The engine feels genuinely usable in real-world riding. It doesn’t throw you back in your seat, but it picks up cleanly from low revs, making it well-suited for slow, bumper-to-bumper commutes. There’s enough grunt in the mid-range to execute clean overtakes without panic downshifts, and the torque delivery is smooth and predictable. Cruising at 80–90 kmph feels like its natural habitat. Push it to 100kmph and it still holds its composure, but beyond that it starts to feel like you’re asking it to work overtime. It’s not unhappy up there, but you know it would rather stay in the 90s.

The X440 T now gets a ride-by-wire throttle which means current is the medium of modulation rather than the conventional cable. This makes the Road and Rain ride modes possible. It also gets traction control and switchable ABS on the rear brake. These aren’t gimmicks—Rain mode will prove to be a godsend during the Mumbai monsoons, softening throttle response just enough to keep you in control. Road mode adds back the throttle bite, enough to make overtakes clean and quiet. It’s the kind of courtesy you never expected from a Harley.

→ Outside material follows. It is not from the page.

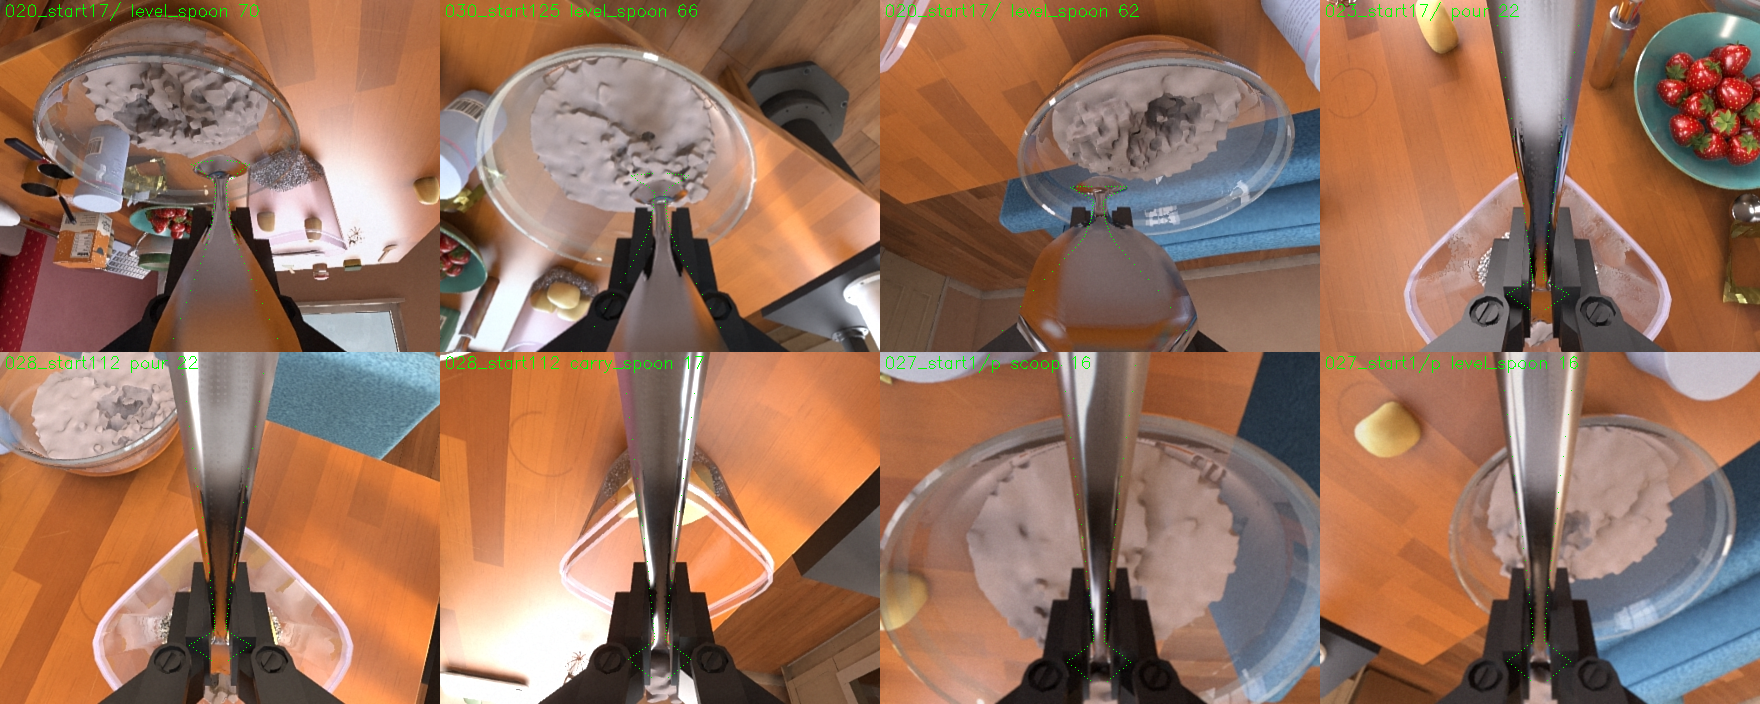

The X440 T’s suspension has one notable weakness. On clean tarmac, it feels balanced and planted, but over rough patches the KYB USD front forks with their 130mm of travel react a little too keenly, feeding back more texture than you want. It can feel borderline brutal over badly broken roads. Otherwise, it’s stable even during hard cornering. The 18-inch front and 17-inch rear wheels, booted with MRF Zapper Hyke tubeless tyres, keep the ride composed on reasonably smooth roads.

The braking is strong and confidence inspiring, handled by a 320mm front and 240mm rear disc setup. The bite is progressive, the feel is communicative, and the entire system feels far more refined than before, making the inertia of this 192kg Harley-Davidson feel manageable.

The motorcycle’s chunkiness hints at the HD XR1200, which the designers surely peeked at while bent over the drawing board.

The Harley-Davidson genes are apparent in the design. As for its exhaust note, the X440 T clearly wants to be part of the Harley-Davidson club, but it never quite gets stamped in. What it actually makes me think of is a Hero Splendor—just louder, a bit beefier, maybe one that’s been hitting the gym and discovered protein powder, but a Splendor all the same.

The X440 T also comes with practicalities its godfather brand has traditionally regarded with American disdain—like actually caring about fuel efficiency. With a claimed 35kpl and a 13.5-litre tank, the riding range should exceed 400 kilometres. The heat management is excellent, making the XT far easier to live with in stop-and-go city traffic. If you spend your weekdays dodging honking taxis and weekends on leisurely breakfast rides, this new Harley fits neatly into both worlds.

Has it earned its aisle space?

Built at Hero MotoCorp’s Neemrana plant, the X440 T represents the second phase of Harley’s Indian experiment and it is one that feels more confident in execution and less desperate for validation. This motorcycle doesn’t pretend to be an American import wearing a desi badge; it’s very much an Indian motorcycle with a bit of Harley stitched thoughtfully in.

Prices start at 2.79 lakh ex-showroom. This makes it more expensive than the Triumph Speed 400 ( 2.33 lakh ex showroom) and the Royal Enfield Guerrilla 450 ( 2.72 lakh ex showroom for the top variant).